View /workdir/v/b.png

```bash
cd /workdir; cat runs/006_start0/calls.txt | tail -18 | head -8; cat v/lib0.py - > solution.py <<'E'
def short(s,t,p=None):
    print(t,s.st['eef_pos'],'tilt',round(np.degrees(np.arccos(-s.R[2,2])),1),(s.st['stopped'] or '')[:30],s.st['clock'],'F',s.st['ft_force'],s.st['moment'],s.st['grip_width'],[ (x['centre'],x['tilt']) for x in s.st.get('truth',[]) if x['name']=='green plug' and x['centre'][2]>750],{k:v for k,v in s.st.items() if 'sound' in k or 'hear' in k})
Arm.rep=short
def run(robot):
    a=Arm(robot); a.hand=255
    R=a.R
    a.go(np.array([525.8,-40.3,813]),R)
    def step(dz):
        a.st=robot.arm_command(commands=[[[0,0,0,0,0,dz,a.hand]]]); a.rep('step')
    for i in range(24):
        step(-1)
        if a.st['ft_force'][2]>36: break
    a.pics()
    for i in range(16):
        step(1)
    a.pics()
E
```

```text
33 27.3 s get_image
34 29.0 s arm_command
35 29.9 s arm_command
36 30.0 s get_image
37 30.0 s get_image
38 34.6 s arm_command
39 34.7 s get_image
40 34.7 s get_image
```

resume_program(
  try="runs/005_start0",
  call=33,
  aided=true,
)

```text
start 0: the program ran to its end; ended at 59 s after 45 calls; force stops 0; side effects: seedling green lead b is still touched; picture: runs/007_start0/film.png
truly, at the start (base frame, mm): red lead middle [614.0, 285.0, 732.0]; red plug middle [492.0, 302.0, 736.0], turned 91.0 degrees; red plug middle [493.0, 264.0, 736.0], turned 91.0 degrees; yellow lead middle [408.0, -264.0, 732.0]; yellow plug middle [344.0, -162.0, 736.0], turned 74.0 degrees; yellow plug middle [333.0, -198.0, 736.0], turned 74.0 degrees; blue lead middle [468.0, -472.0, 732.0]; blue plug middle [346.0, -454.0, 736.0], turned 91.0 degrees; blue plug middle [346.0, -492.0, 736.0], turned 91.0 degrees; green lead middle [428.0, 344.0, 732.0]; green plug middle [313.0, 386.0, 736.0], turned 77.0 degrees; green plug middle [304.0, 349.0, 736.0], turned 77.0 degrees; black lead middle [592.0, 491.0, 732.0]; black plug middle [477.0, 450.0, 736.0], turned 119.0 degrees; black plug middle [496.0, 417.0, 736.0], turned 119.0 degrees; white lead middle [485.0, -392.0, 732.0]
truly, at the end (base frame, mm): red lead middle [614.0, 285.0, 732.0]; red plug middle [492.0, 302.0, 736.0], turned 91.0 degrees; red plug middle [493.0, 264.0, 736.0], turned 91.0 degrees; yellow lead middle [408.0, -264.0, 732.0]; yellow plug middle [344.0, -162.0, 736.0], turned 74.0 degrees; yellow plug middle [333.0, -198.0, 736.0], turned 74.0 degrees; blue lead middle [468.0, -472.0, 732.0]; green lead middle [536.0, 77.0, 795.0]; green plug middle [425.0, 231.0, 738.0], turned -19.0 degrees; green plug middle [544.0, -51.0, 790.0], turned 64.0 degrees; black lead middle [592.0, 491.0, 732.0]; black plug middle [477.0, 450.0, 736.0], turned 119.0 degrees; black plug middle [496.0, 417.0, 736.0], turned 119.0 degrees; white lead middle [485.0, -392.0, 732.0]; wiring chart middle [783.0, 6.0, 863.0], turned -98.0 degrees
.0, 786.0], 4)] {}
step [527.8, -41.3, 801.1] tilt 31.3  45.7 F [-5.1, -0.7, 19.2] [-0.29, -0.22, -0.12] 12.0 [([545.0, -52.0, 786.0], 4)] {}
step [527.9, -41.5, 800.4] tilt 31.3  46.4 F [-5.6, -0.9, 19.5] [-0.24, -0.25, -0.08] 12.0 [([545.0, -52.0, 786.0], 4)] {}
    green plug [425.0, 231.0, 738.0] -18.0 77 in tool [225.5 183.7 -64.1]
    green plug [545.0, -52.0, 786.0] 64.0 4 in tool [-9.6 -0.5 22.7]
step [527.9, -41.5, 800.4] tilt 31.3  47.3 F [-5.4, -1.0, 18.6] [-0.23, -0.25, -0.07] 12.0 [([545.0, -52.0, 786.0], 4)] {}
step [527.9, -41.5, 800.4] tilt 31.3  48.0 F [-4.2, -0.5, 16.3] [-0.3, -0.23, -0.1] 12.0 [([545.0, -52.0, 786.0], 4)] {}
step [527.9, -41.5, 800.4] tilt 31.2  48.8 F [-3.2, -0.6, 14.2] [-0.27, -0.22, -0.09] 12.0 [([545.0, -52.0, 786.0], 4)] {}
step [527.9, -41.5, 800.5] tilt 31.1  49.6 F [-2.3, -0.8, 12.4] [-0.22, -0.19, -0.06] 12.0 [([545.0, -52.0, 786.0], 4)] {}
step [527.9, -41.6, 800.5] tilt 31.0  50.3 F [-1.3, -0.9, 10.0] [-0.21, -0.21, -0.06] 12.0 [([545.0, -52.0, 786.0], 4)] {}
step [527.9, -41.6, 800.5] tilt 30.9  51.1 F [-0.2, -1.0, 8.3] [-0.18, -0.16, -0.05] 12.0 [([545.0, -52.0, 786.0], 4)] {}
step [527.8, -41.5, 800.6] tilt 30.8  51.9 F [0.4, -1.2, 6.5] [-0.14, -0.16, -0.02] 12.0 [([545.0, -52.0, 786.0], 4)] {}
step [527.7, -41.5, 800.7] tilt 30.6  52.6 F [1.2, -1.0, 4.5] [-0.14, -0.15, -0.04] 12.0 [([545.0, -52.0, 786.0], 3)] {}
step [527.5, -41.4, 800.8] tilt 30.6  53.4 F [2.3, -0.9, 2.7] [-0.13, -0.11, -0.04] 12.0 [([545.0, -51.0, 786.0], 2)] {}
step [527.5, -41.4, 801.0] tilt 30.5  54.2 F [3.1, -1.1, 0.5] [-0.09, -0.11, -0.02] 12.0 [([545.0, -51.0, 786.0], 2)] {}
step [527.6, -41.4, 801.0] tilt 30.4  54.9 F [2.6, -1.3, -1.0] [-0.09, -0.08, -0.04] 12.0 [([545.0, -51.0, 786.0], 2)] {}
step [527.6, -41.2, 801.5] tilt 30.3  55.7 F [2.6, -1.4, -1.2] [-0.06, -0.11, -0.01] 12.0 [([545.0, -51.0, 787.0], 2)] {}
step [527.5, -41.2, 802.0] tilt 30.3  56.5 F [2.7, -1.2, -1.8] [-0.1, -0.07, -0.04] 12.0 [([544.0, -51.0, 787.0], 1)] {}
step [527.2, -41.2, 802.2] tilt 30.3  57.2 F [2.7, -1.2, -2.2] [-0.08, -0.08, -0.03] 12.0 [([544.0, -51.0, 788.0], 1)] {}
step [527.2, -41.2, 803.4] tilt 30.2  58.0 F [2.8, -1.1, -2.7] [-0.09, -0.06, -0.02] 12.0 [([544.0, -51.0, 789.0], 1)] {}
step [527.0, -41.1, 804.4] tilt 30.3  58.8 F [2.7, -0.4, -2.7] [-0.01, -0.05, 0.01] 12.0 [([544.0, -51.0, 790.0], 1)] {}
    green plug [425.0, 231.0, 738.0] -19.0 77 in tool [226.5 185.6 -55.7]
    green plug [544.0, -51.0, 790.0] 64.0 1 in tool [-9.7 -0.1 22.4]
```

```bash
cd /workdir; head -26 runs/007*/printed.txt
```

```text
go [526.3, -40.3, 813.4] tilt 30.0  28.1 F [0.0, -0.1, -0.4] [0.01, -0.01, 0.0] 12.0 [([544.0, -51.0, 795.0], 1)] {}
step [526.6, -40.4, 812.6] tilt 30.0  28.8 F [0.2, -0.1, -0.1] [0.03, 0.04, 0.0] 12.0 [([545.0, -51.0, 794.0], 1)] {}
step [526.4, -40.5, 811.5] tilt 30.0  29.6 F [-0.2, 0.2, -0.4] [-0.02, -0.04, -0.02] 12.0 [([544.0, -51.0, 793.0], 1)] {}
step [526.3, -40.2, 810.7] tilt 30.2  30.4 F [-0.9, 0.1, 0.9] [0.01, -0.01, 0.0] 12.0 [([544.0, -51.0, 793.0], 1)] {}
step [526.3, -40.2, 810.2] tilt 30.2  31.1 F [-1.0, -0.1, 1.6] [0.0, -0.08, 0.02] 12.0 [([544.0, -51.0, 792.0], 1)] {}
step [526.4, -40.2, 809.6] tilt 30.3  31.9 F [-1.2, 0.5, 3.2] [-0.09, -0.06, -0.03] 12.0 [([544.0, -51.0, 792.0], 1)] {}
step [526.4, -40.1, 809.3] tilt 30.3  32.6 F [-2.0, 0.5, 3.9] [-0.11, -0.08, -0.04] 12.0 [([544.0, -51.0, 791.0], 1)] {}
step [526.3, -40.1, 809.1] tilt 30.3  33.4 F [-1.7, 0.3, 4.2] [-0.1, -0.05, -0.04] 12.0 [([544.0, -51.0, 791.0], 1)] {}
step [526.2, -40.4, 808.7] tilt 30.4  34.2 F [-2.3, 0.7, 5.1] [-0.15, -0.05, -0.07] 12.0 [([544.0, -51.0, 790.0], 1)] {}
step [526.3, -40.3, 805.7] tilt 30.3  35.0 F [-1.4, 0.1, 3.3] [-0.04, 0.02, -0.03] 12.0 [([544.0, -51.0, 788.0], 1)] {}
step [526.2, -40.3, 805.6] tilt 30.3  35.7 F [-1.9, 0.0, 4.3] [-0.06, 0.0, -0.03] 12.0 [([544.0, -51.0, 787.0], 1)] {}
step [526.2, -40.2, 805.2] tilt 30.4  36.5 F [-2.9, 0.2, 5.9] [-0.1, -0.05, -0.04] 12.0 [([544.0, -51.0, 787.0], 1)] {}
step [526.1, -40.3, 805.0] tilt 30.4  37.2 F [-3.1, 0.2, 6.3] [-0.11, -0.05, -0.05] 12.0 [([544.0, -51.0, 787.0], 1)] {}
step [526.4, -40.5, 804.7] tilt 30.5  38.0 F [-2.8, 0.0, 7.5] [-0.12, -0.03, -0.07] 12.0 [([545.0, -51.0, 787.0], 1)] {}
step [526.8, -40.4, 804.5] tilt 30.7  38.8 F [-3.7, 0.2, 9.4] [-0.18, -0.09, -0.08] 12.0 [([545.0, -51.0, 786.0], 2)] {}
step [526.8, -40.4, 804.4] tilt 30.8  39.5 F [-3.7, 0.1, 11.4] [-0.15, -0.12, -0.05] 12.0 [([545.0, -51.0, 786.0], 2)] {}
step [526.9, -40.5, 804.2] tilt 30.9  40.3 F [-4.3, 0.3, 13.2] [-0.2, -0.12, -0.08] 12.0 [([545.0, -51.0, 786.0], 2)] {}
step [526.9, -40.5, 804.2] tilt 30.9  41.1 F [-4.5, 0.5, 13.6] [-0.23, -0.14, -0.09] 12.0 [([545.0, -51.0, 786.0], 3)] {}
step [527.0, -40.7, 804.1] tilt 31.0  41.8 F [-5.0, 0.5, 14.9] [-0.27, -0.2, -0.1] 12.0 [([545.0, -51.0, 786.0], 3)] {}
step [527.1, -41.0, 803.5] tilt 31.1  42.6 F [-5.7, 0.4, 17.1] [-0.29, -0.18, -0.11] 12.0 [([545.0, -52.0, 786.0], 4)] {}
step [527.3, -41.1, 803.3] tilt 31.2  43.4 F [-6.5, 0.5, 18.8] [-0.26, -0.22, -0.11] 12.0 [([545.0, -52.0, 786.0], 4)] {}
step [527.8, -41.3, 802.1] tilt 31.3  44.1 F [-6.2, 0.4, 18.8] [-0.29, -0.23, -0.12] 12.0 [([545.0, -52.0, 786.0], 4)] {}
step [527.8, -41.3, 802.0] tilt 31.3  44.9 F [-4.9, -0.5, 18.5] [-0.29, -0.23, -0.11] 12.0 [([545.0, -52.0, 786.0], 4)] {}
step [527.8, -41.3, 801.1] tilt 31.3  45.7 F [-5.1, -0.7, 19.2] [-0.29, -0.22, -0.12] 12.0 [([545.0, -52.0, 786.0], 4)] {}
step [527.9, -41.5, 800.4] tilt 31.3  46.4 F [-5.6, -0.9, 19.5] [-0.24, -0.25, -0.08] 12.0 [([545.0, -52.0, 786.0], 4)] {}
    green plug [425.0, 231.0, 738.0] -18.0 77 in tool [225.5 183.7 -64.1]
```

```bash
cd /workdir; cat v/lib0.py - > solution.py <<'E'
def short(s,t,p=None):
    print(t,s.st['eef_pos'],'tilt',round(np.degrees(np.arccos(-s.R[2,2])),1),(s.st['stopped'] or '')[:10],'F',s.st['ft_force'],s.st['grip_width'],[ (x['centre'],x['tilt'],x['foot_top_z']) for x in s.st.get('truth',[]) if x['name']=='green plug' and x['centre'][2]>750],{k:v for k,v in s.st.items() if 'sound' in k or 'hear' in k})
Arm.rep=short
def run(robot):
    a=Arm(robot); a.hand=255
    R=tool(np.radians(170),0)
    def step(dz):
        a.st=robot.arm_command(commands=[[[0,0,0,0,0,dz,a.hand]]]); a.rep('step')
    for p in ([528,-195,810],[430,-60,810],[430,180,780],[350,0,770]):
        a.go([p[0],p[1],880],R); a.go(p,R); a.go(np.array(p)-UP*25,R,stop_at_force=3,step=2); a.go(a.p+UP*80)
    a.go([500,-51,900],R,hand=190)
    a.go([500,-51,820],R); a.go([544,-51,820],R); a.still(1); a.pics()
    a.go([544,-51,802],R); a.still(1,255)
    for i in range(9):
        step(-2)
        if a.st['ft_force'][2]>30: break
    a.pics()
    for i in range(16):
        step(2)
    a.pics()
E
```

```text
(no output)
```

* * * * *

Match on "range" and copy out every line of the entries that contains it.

    for i in range(24):
    for i in range(16):
    for i in range(9):
    for i in range(16):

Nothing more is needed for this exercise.